First Look: Take Your TV With You

— -- Have a craving to watch soap operas in the office? You may not be able to set up a TV in your cube, but you can watch your home TV over the Internet. Sling Media's $250 Slingbox Personal Broadcaster connects via your home network, and allows you to change channels and watch TV as if you were sitting in front of your TV at home.

The Slingbox Personal Broadcaster is an oddly shaped box that looks something like a silver ingot, with audio/visual connectors on the back that connect to whatever video device you plan to use with it (TV, DVD player, digital video recorder). Two green LEDs show power and network status; the n in the Sling logo on the front glows red when someone is watching TV. The Slingbox's controls replicate the remote control you use at home. This means that if someone comes home while you're watching the video source remotely, they won't be able to watch anything but the channel you've selected--and if they change the channel or input, you'll be watching what they're watching.

Setting up the Slingbox is fairly simple. You install the SlingPlayer software on your home PC to configure the unit, and again on any PC you plan to use to watch video remotely. Then you attach your video source. The unit accepts a number of video sources, among them a TV antenna or a cable/satellite box that you connect to the Slingbox through either composite, S-Video, or coaxial inputs. However, the Slingbox can't deal with high-definition video: It works with standard-definition video only, so you'll have to scale back the resolution of your HDTV in order to use the Slingbox with it. Other supported video sources include DVD players, DVRs (such as TiVo), and VCRs.

The Slingbox has two infrared emitters for controlling your video source's channels or playback. The software offers templates that resemble various remote controls; built into these templates are the infrared codes for a slew of video devices. The layout of the remote-control window you see in SlingPlayer mimics the functionality of the video source you're using. Unfortunately, you can't add your own infrared code and template if the device you want to use isn't supported; SlingMedia says that this capability will be added in a later release of the software.

To connect to the device remotely, you need the SlingPlayer software and the Finder ID, a 33-digit number that allows it to locate the Slingbox over the Internet. You don't need to remember an IP address. The Slingbox uses Universal Plug and Play, so if you have a router that supports this, you don't have to configure the firewall on the router to allow the video streaming: It's all done automatically.

The video and audio playback are acceptable when you view the video over a home network--say, in a part of the house that lacks a television--but the image has some fairly obvious compression artifacts that become very pronounced if you try to watch the video in full-screen mode (which, bizarrely, didn't fully occupy my 19-inch monitor screen, but centered the image, enlarged it some, and added a black border). The upstream speeds I achieved on my home network--700 to 800 kilobits per second--were better than the connection you can expect from a typical broadband provider using a cable modem. The faster the bandwidth you get across a network, be it the Internet or your home network, the better the picture will appear.

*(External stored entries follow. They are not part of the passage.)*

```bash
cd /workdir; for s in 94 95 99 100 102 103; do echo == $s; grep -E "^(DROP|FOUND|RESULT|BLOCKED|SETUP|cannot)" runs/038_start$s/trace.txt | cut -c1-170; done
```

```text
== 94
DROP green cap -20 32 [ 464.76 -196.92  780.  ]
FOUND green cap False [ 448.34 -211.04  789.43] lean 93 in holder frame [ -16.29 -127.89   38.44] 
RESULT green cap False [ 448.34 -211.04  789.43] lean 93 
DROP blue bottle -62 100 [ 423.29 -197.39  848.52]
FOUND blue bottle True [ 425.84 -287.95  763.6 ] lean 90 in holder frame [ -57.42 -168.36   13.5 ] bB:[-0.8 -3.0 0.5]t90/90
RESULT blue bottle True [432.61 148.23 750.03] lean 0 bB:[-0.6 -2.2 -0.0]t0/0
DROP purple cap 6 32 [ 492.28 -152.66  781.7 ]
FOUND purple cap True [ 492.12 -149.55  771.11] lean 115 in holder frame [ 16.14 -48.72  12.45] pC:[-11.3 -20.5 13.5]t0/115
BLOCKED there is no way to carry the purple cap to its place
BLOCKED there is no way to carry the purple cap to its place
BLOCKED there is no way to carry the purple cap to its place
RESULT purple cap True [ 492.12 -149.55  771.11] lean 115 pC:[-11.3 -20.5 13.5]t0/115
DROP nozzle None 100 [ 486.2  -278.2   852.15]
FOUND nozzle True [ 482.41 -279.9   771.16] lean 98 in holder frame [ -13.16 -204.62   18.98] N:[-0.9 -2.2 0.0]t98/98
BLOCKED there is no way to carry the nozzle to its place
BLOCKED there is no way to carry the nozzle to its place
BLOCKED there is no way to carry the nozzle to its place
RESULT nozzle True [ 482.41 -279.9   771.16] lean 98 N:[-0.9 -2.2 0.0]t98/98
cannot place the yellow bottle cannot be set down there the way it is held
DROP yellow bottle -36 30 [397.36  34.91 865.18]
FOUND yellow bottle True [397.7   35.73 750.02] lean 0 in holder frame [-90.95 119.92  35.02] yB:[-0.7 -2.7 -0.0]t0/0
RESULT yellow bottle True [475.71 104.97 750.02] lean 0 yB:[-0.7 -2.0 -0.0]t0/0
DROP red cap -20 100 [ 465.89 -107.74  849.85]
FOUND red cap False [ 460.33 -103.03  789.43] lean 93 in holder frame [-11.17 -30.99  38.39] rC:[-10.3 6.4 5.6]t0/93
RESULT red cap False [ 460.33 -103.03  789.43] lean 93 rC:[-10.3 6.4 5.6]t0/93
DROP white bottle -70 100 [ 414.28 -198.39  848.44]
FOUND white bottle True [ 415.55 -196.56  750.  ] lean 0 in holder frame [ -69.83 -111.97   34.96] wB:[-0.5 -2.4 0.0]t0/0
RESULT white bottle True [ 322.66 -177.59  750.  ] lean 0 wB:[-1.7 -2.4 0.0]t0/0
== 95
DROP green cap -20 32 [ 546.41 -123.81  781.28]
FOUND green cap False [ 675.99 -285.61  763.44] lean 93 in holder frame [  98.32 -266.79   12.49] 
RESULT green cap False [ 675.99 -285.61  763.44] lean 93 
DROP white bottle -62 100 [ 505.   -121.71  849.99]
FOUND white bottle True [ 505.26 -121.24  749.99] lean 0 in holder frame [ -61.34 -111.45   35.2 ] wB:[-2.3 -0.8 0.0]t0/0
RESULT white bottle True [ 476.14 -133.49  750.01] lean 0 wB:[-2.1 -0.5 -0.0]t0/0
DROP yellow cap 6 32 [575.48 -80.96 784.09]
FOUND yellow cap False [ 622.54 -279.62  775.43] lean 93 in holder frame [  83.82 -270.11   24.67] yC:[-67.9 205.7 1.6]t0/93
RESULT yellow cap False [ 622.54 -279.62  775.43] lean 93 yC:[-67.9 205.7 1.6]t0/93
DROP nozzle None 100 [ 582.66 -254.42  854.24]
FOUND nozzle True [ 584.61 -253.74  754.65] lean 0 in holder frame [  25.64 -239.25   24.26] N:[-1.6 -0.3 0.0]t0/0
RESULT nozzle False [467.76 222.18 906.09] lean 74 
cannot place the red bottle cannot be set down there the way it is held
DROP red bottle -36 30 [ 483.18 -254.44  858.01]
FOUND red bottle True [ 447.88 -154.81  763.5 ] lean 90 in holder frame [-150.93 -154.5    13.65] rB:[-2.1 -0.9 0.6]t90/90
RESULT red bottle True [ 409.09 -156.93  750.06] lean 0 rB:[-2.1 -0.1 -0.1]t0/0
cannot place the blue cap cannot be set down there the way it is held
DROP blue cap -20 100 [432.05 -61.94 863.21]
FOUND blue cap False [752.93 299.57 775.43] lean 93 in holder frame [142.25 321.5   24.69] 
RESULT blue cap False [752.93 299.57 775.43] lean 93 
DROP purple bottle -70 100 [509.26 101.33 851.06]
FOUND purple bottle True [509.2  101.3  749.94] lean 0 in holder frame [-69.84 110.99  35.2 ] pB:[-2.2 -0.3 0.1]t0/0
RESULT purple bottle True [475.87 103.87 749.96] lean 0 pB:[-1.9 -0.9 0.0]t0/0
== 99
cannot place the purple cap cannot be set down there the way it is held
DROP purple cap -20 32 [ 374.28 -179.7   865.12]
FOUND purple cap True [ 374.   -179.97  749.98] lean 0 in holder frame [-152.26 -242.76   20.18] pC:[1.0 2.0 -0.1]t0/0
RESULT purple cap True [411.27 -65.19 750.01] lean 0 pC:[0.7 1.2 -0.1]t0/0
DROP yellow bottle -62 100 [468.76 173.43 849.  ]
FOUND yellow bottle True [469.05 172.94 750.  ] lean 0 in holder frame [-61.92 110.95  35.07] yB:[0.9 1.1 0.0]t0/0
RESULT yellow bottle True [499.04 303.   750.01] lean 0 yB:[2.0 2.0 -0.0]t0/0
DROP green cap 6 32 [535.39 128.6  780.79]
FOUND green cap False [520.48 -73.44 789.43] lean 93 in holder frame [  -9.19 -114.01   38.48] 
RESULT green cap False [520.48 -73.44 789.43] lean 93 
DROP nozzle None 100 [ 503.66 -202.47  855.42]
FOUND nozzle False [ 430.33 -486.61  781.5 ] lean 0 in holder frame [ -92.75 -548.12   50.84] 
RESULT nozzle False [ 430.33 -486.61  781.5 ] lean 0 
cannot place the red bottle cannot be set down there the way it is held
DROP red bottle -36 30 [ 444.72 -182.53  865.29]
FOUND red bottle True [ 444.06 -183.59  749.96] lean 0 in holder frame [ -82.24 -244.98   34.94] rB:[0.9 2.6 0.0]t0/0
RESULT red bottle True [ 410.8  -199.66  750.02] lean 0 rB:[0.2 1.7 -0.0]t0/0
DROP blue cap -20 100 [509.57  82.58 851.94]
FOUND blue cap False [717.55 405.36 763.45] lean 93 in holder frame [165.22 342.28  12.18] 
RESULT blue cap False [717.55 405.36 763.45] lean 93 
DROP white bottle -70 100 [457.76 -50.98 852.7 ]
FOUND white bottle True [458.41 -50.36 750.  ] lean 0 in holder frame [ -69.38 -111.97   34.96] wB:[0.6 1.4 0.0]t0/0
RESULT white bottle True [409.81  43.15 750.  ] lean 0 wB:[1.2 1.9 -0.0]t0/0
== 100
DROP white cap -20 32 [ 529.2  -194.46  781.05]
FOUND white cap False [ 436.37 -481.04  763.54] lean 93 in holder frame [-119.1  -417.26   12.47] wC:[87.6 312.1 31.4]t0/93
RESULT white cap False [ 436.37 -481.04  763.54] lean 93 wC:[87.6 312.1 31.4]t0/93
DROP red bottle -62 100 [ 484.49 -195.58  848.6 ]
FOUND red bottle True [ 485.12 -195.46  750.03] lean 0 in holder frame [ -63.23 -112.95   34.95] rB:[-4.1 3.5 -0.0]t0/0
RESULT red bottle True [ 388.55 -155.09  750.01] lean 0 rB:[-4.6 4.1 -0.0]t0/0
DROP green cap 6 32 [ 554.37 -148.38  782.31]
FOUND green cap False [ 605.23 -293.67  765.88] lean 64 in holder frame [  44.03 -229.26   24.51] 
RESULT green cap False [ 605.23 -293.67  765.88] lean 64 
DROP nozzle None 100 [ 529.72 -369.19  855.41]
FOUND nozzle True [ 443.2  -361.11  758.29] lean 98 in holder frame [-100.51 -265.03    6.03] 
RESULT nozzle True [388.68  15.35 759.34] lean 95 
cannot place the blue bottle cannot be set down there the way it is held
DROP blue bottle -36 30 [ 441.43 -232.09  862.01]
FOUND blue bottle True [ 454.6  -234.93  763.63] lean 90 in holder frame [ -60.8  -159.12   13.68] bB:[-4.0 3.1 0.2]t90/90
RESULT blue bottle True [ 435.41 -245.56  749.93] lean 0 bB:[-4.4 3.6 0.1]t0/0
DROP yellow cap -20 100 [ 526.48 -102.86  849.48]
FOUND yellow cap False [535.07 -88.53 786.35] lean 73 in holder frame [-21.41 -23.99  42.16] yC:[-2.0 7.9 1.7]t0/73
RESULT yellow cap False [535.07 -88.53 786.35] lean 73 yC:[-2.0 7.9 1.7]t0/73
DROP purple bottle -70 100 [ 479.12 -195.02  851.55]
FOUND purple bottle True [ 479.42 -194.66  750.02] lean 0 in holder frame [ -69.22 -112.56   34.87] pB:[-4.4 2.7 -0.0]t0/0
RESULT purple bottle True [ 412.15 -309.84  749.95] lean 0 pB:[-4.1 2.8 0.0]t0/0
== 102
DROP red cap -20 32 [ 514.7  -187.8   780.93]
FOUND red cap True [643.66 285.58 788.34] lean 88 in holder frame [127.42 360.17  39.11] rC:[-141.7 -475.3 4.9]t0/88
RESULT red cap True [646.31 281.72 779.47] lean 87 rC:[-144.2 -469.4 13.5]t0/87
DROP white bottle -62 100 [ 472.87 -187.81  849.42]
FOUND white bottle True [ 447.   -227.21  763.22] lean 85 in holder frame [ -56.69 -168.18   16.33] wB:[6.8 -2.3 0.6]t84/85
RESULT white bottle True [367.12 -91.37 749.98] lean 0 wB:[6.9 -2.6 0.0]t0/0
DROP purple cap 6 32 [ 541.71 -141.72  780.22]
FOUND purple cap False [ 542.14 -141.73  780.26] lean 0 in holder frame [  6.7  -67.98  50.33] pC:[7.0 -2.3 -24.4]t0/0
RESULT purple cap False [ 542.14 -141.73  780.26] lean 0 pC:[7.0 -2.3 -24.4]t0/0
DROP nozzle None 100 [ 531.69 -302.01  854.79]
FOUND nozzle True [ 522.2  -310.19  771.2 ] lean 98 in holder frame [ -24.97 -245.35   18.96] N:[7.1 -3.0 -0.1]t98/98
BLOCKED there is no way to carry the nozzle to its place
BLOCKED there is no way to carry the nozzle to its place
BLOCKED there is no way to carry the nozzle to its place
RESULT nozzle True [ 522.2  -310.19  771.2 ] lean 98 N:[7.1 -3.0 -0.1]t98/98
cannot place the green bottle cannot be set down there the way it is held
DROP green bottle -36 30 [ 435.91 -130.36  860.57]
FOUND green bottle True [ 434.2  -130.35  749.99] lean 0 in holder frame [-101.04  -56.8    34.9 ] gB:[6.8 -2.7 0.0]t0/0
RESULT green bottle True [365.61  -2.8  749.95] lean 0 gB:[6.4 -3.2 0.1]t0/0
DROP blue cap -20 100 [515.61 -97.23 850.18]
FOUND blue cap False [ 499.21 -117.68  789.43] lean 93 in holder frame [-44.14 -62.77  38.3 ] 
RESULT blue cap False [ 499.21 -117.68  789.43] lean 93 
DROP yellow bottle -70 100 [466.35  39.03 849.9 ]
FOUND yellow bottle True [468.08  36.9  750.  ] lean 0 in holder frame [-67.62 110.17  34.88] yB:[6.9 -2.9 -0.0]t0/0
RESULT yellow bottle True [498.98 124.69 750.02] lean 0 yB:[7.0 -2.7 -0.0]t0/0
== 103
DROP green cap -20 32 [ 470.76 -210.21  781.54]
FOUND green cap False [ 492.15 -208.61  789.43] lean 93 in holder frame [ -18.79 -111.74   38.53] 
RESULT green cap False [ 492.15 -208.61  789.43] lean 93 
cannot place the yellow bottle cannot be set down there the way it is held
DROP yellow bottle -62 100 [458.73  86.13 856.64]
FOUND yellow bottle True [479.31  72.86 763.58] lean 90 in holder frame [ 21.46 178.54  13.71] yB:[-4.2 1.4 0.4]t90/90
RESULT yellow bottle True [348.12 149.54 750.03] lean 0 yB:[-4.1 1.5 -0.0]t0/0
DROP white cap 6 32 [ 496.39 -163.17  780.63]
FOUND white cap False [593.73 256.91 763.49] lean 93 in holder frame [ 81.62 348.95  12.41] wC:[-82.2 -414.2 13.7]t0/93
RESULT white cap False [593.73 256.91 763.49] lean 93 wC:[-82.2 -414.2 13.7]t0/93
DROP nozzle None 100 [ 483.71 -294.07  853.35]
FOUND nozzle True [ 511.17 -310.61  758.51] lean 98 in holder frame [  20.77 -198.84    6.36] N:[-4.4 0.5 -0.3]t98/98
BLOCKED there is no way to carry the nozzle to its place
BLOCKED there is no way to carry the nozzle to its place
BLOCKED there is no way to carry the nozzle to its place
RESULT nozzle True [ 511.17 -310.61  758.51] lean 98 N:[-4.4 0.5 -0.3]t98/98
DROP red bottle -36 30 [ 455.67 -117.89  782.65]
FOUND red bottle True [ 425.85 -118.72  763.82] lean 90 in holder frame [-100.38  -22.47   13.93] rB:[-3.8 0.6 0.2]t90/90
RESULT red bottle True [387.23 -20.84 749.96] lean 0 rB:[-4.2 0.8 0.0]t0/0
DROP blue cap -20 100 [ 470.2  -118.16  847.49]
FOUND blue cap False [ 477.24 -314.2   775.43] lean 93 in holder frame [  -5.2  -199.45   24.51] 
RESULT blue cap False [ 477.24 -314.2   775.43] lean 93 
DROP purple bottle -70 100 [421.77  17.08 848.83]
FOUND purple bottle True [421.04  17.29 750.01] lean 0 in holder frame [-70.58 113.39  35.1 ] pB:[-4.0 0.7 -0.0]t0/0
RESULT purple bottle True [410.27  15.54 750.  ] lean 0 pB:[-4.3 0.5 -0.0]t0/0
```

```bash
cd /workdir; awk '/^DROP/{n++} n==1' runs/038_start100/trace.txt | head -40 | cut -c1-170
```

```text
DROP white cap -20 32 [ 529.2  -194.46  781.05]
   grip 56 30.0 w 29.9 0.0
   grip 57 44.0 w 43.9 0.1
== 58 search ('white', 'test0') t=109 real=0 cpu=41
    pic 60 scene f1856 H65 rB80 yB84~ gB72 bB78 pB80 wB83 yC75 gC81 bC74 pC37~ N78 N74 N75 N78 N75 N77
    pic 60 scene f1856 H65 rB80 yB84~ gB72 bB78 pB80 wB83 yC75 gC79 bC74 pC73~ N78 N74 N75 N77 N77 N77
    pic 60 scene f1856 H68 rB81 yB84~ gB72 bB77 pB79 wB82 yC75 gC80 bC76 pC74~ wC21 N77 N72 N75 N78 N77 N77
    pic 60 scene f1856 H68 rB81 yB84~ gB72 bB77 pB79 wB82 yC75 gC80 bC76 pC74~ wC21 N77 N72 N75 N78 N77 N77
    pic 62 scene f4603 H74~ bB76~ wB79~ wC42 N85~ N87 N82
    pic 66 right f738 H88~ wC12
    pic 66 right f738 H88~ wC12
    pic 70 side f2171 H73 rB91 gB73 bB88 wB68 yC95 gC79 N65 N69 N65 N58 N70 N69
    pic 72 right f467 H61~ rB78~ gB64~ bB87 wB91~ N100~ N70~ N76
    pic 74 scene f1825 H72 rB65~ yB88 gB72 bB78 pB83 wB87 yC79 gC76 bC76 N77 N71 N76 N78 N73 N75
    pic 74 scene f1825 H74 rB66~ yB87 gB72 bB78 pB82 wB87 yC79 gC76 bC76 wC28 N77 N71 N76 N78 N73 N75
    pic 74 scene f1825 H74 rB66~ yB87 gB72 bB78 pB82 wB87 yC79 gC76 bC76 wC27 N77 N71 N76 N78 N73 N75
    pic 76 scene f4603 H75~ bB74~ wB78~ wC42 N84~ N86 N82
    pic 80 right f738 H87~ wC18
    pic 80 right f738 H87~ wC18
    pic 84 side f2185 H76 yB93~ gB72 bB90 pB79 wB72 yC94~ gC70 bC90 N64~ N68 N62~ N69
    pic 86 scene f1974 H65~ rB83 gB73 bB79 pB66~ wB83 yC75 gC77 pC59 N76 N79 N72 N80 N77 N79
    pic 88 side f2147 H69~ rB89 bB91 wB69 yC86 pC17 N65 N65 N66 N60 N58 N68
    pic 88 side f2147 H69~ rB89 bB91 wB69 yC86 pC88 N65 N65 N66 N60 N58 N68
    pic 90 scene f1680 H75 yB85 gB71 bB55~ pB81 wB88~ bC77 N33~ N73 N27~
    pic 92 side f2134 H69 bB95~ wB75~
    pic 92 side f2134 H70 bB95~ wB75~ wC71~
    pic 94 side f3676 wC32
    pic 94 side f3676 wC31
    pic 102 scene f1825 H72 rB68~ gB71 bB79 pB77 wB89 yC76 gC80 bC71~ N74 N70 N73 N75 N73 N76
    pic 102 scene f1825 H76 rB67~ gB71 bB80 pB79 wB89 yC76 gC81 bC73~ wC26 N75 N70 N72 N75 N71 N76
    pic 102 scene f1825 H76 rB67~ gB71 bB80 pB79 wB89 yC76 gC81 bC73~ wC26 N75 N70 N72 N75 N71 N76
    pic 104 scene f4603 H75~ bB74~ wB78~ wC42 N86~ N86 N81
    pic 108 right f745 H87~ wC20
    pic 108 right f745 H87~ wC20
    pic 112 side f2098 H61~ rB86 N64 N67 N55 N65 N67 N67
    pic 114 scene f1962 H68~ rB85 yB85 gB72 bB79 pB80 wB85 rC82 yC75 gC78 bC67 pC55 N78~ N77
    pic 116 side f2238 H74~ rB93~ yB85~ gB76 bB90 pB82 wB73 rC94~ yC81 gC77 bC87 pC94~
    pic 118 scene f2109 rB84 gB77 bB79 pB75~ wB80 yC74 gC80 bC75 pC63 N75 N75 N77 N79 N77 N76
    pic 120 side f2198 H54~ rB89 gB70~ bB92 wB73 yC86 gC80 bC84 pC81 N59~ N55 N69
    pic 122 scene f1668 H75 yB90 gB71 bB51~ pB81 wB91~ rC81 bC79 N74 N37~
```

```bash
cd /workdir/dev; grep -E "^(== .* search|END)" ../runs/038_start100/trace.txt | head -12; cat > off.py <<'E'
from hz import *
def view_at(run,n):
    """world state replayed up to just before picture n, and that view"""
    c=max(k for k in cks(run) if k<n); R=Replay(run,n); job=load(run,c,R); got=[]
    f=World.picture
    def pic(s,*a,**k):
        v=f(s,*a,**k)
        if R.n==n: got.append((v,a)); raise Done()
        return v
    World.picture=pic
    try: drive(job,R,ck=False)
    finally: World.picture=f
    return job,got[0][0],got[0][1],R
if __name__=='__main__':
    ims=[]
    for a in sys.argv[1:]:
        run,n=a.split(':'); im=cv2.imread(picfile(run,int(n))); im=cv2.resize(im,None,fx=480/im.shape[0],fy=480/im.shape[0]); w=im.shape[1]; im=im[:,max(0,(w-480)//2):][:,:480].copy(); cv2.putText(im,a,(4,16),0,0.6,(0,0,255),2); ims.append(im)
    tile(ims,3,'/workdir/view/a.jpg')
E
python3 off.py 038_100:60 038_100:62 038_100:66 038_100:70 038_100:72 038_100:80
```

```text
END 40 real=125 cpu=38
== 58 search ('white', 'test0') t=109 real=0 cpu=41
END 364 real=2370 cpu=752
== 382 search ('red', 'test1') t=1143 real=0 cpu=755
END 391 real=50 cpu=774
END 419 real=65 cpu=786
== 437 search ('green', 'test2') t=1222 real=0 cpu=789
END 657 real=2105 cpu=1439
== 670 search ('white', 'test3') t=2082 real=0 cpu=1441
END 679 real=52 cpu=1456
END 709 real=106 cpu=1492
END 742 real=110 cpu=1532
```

The Slingbox compresses video using the Windows Media 9 codec and optimizes the video stream automatically for the available bandwidth. The compression was much more obvious when I tried the product over a typical domestic DSL connection rated at a 300-kbps upstream transfer speed: The video was jerky and heavily pixelated, and it looked unappealing in full-screen mode (and only moderately appealing in the standard mode).

Unlike the installation process--which went smoothly--the SlingPlayer software is not particularly easy to use. The on-screen remote control often takes at least a second to transmit your command to the Slingbox, and you don't see the change until a couple of seconds later because the video is slightly delayed by the streaming process. The video also gets jittery when the image suddenly changes (such as resuming a paused DVD or a commercial break in live TV), as the unit tries to reoptimize the video stream. This combination can make channel surfing a frustrating experience.

It's a pity you can't pause live TV or record what you're watching to a file, and there is no program guide to tell you what shows are airing. You also can't use any software other than SlingPlayer to watch the video, and it is available only for Windows, so you can't watch the video on a PDA or cell phone. (Sling Media says that it is working on clients for Mac OS, Pocket PC, and some cell phones, which will be released later in the year.)

Still, the Slingbox is an interesting product, and it does a neat job of allowing you to watch live TV or a DVD remotely, effectively mimicking your remote control and supplying the video without requiring you to know anything about the technicalities of streaming video. But the image quality leaves something to be desired (especially over slower Internet connections), and the device is expensive; for $250 you could buy a good portable DVD player or a portable TV.